I tried to wrestle with the fact that 20 years has gone by since then, and I found myself thinking--
Don't let it be forgot
That once there was a spot
For one brief shining moment that was known
As Camelot
I tried to rewrite this for grunge, couldn't quite get there. This was the best I could come up with:
Don't let it be unsaid
That once there was a dread
of scary kids who took the plunge
into Grunge.
In any event, my sentiments are the same as Camelot.. and my hugs and kisses to you kidz out there who tried to resurrect the old faith. It was a nice moment, and you should be very proud and remember it fondly your whole lives.
~*~
Feministe has an endless thread about adoption as a feminist issue, that you must read. Although very long (374 comments as of this writing)-- it is amazingly heartfelt, as first mothers and adoptees and adoptive mothers and everyone else jumps in with their opinions, experience and knowledge. The thread includes excellent links and research, particularly about the feelings of mothers who give up babies for adoption. One commenter says the regret-percentage is as high as 96%, which surprised me... but not really.
Lots of talk on that thread about why people feel the necessity of having their own biological offspring, had me skipping all over the net, and eventually brought me to this scary story on Strollerderby: Sperm Donor Never Reported Fatal Illness: 24 Biological Children Could Be Affected Yow!
But why is that so surprising? You pay some guy for his sperm, which he'd just be wasting anyway, right? Easy money. Why wouldn't he lie to keep the easy money coming? Why would he kill the proverbial goose that lays the golden eggs?

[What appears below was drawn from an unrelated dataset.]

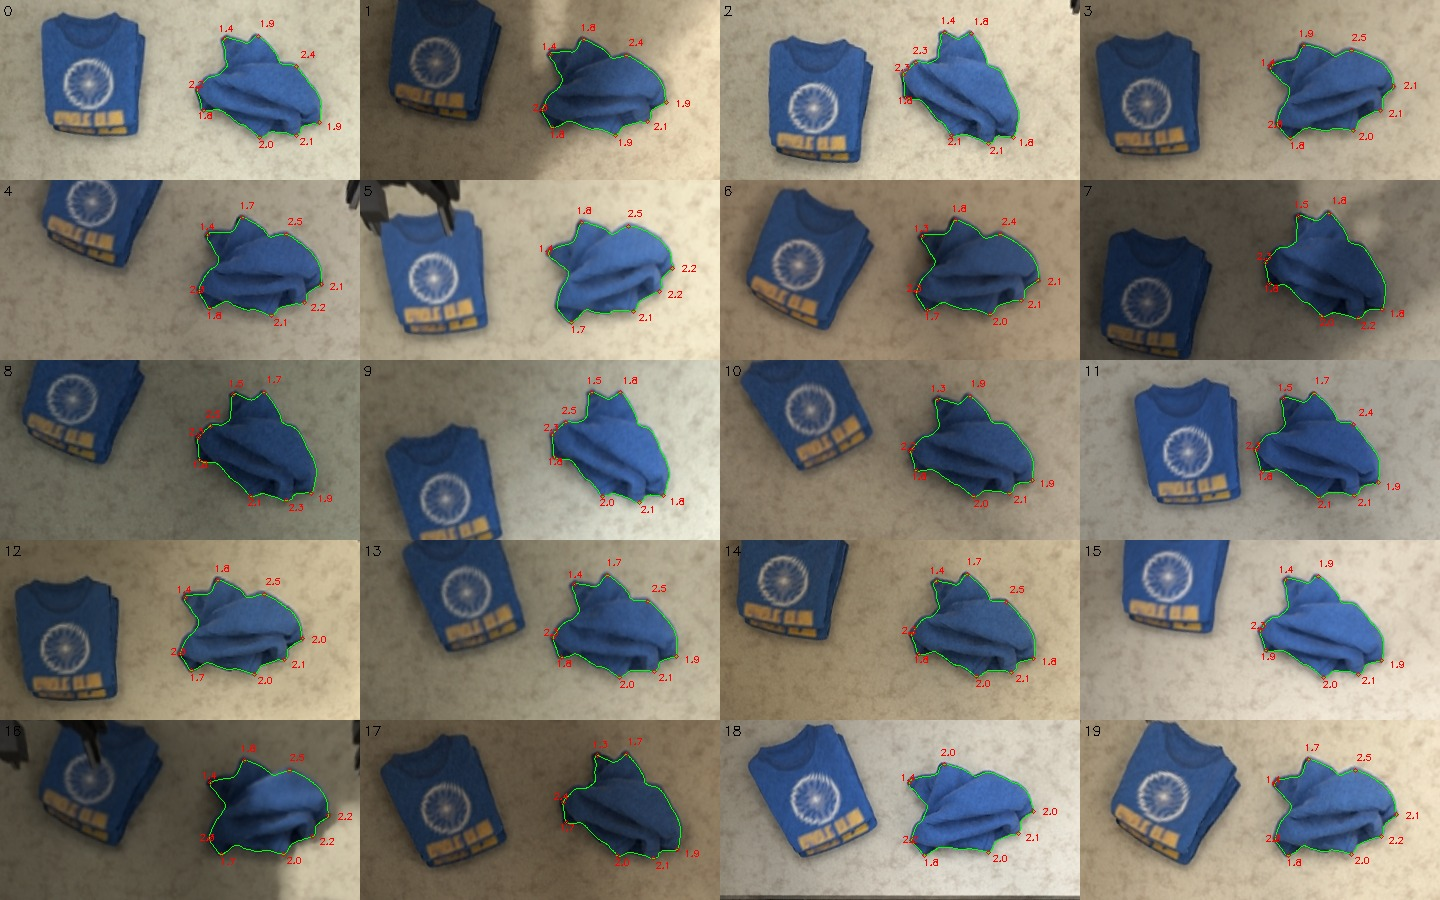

When you pay money for the biological properties of reproduction, this is one of the things that can happen, as in any other retailing or merchandising: a lack of quality control.
As PT Barnum famously said, you pays your money and you takes your choice.
~*~Warren Jeffs is guilty! Well, of course he is, but now it's official. How many of you DEAD AIR folks listened to the tape recordings of the 12 and 14 year-olds (Jeffs' "spiritual wives"), having the sordid FLDS "facts of life" explained to them? The sound of little-girls "amens" was freaky and alarming. And then, the silence on the (audio) tapes as he rapes them. He doesn't deny anything. The infant of the 14-year-old (now 15) was proven through DNA to be Jeffs' -- so the evidence for that was already a done deal.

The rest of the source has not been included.